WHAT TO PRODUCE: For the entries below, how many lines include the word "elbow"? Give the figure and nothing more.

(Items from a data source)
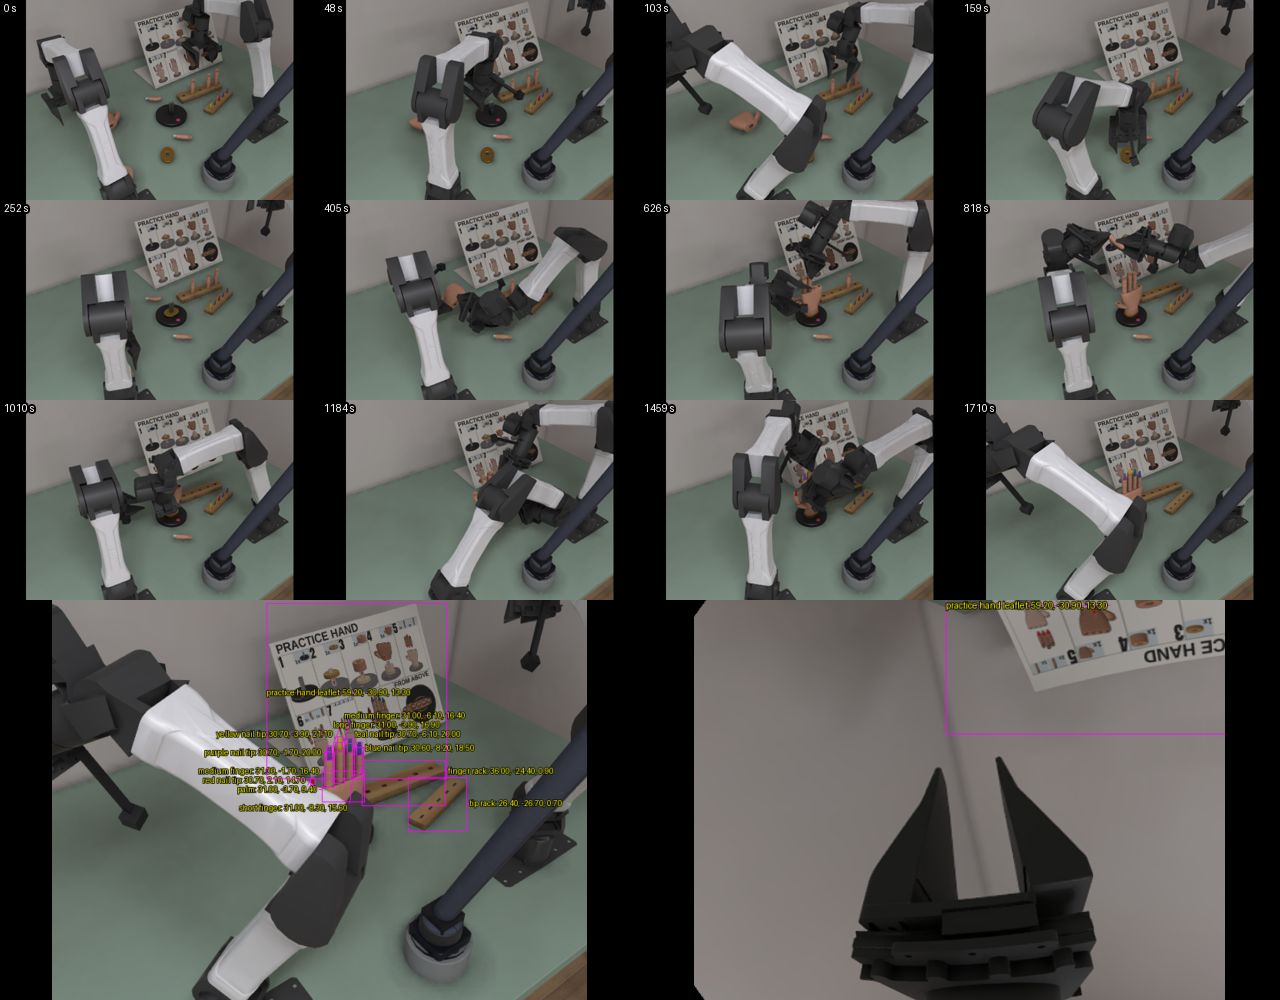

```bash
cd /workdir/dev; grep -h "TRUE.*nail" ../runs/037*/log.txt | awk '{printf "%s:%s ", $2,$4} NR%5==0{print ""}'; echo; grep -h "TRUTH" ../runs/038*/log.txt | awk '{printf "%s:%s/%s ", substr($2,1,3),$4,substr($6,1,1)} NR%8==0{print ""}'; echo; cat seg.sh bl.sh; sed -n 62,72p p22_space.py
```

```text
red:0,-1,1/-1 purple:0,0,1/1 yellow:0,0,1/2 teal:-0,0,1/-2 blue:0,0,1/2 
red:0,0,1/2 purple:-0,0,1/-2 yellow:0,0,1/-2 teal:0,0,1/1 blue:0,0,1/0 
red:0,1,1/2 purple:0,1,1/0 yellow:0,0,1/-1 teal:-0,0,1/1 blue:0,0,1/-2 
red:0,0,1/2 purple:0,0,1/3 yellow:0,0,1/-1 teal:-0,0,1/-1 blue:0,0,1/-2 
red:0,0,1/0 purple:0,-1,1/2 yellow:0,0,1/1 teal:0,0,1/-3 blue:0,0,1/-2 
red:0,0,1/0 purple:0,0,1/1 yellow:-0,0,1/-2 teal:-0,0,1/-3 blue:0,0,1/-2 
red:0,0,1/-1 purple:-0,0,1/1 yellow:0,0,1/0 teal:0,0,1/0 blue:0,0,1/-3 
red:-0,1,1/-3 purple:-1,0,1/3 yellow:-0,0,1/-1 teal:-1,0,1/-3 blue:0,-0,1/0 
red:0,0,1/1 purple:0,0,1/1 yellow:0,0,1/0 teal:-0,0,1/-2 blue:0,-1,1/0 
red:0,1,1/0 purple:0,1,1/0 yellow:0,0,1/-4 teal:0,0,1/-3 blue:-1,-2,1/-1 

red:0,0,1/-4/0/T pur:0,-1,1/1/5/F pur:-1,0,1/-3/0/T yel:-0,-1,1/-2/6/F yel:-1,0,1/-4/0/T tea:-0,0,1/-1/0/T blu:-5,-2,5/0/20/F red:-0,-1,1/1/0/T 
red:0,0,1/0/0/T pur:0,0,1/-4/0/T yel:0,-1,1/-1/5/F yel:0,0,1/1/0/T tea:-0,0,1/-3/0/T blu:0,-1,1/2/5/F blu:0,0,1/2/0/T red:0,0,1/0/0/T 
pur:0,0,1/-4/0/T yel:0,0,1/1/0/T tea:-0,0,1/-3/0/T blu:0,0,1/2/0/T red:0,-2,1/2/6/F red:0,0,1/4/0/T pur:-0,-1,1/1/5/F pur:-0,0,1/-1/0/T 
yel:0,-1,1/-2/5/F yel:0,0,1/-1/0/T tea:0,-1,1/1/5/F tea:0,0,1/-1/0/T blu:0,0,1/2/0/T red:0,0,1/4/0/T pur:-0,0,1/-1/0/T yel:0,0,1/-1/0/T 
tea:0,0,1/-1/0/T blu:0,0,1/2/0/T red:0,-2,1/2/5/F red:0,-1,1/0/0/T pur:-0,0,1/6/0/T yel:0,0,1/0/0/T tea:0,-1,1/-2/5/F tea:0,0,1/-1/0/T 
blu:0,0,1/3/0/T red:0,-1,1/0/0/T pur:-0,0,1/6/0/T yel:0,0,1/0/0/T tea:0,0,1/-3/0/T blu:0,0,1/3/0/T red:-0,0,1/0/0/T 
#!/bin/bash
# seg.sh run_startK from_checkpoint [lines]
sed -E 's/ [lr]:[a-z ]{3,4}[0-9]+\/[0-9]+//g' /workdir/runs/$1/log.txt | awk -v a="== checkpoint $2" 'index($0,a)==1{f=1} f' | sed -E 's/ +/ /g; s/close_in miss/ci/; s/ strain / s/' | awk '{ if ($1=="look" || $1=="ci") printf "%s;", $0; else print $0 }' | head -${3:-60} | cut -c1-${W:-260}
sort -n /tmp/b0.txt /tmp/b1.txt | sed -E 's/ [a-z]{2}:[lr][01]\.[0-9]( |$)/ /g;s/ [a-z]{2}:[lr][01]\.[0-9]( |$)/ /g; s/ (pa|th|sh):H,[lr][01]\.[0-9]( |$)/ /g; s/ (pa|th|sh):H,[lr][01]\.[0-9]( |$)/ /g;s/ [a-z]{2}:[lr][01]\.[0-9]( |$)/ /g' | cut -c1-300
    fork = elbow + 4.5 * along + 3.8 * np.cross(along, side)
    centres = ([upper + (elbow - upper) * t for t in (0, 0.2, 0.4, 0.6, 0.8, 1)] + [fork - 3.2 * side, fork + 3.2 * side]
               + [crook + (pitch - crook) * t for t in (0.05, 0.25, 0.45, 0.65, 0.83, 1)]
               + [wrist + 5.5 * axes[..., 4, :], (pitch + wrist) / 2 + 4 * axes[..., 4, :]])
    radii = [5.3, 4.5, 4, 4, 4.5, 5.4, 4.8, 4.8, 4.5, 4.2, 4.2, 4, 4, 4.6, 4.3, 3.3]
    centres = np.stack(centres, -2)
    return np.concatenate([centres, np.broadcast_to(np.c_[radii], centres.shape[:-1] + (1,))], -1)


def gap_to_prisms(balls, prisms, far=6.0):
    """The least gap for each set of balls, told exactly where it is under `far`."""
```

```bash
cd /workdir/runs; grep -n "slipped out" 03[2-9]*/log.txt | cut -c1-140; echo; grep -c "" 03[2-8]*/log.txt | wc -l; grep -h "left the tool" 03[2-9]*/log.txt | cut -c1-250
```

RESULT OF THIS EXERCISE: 2